Ethical considerations: The manuscript contains an ethics statement. However, there are few methodological details regarding the treatment of animals in the study. For example, I assume that the animals were killed in some way before drying/freezing at -20{degree sign}? How were they "harvested"?

Thank you very much for the comments. In the revision, detail methods of the animal sampling and harvesting in the field, and methods of animal sample handling in lab were provided in. Method section and Appendix 7.

Methodological details: I missed some details on the general method for non-experts of this culture technique. Most importantly: In this system, is harvest of the aquatic animals done every year? How long is the usual growing season? Do the animals grow as fast as rice? Even the turtles? Is the amount of fertilizer added in the experiment (550-750kg/ha) similar to what would normally be added to regular rice monocultures?

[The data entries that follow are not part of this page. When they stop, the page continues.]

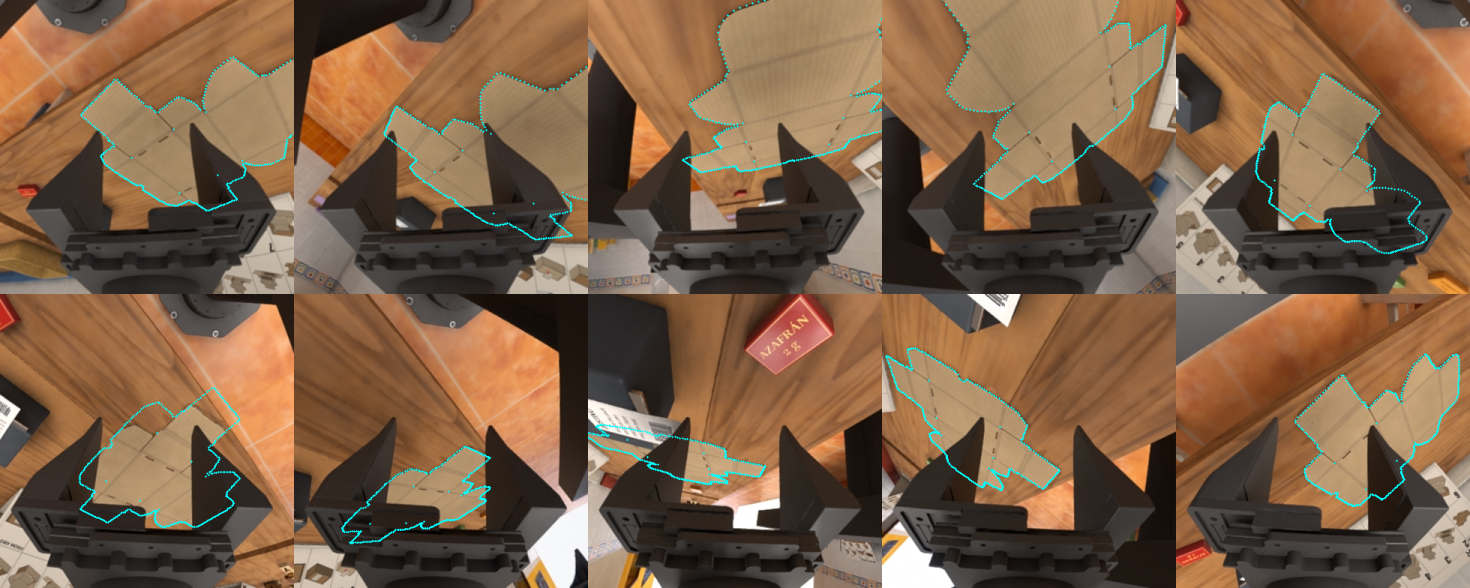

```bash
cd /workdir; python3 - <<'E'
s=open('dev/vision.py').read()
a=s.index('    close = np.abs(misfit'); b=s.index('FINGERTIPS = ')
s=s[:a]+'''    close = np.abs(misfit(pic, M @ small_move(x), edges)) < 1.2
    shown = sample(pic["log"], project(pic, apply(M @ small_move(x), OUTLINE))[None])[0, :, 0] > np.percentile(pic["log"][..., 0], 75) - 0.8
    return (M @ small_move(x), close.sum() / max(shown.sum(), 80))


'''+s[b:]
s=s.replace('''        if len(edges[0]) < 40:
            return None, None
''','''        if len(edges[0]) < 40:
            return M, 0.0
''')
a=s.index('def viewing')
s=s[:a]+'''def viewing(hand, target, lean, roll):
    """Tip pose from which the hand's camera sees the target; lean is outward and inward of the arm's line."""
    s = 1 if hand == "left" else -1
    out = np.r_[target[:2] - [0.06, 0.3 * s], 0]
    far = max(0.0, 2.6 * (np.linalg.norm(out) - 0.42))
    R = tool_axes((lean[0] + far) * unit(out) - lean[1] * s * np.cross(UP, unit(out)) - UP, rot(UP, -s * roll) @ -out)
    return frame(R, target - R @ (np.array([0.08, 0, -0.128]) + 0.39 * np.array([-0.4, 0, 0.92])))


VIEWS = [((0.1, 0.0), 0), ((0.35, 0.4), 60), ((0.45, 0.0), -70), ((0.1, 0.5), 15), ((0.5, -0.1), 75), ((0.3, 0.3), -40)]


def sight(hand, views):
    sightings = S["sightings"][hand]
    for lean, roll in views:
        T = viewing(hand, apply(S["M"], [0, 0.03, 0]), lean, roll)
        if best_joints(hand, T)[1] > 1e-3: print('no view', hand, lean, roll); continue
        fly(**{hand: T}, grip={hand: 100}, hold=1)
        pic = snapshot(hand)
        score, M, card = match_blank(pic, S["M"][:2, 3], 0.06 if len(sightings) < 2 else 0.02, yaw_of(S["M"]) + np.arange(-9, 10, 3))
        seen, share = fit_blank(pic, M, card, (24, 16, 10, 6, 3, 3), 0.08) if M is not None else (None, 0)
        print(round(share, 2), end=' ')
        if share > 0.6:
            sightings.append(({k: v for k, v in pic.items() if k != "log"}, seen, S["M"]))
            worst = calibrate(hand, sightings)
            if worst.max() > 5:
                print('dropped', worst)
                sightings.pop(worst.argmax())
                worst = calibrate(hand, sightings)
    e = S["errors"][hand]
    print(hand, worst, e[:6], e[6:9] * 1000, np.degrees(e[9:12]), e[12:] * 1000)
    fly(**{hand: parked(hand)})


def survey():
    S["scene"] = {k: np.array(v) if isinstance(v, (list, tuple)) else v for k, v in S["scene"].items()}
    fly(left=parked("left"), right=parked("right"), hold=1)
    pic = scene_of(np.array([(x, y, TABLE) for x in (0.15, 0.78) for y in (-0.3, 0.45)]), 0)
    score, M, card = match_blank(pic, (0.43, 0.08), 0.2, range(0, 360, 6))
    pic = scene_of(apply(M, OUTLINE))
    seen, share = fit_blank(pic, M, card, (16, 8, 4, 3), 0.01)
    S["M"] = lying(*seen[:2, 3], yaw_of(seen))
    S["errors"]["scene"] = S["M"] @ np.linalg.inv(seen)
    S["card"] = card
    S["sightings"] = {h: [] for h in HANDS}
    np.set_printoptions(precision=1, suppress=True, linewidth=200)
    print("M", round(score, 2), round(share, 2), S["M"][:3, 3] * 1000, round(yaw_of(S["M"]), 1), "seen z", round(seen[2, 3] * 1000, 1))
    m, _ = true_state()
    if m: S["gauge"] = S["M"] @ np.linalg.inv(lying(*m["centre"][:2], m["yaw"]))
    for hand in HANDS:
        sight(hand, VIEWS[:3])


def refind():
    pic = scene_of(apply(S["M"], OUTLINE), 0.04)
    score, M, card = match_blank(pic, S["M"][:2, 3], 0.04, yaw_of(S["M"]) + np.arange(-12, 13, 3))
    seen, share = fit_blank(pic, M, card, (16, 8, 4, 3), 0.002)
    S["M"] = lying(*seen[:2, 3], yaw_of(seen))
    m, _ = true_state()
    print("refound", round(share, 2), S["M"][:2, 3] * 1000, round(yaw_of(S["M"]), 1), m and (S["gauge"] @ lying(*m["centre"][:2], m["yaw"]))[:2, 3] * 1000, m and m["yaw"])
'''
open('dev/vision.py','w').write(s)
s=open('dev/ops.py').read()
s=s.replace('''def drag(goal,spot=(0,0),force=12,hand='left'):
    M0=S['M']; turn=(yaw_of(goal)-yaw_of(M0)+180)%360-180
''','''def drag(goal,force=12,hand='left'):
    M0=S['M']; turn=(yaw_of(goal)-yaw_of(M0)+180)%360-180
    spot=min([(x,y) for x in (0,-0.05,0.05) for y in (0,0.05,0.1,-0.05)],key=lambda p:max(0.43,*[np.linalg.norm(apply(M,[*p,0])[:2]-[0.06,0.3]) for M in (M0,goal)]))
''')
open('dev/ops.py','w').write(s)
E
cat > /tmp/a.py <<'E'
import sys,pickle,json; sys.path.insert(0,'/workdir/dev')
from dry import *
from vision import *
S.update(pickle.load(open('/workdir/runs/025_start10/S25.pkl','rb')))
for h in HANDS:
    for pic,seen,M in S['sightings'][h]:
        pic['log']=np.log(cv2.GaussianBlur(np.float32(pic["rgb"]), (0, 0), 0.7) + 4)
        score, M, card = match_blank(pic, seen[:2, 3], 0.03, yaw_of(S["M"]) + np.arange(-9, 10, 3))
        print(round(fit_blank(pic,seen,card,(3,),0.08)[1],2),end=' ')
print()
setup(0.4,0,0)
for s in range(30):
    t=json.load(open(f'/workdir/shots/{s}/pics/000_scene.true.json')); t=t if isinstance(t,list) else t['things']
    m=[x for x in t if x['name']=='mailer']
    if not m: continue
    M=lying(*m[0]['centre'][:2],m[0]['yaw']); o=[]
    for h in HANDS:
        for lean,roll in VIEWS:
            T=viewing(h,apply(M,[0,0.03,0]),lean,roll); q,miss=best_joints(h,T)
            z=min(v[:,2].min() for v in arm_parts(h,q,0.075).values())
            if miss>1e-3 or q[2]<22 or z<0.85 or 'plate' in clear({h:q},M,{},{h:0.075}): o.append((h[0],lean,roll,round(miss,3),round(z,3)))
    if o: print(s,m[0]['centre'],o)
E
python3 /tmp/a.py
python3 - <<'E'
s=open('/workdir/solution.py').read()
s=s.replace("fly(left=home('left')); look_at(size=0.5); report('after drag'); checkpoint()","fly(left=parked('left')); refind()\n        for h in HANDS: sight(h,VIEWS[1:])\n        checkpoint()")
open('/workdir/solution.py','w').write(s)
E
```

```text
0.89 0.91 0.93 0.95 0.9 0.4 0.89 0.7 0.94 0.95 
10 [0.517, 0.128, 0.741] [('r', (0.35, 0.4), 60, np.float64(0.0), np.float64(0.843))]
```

Thank you very much for the comments.

(1) In our study, the aquatic animals were harvested every year. The growing season for rice-carp was from late May to early October (around 125days), for rice-crab was from middle May to middle October (around 150 days), for rice-turtle was from middle June to early November (around 140 days). In the revision, these information have provided in Method section. Please see line 425-461

(2) The coculture systems, both rice plants and aquatic animals grow as the time passed on. But growth rate of rice plants and aquatic animals was not the same. These information have provided in Method section.

3) Yes, to test the effects of animals, we designed the amount of fertilizer added in the experiment were similar to regular rice monocultures.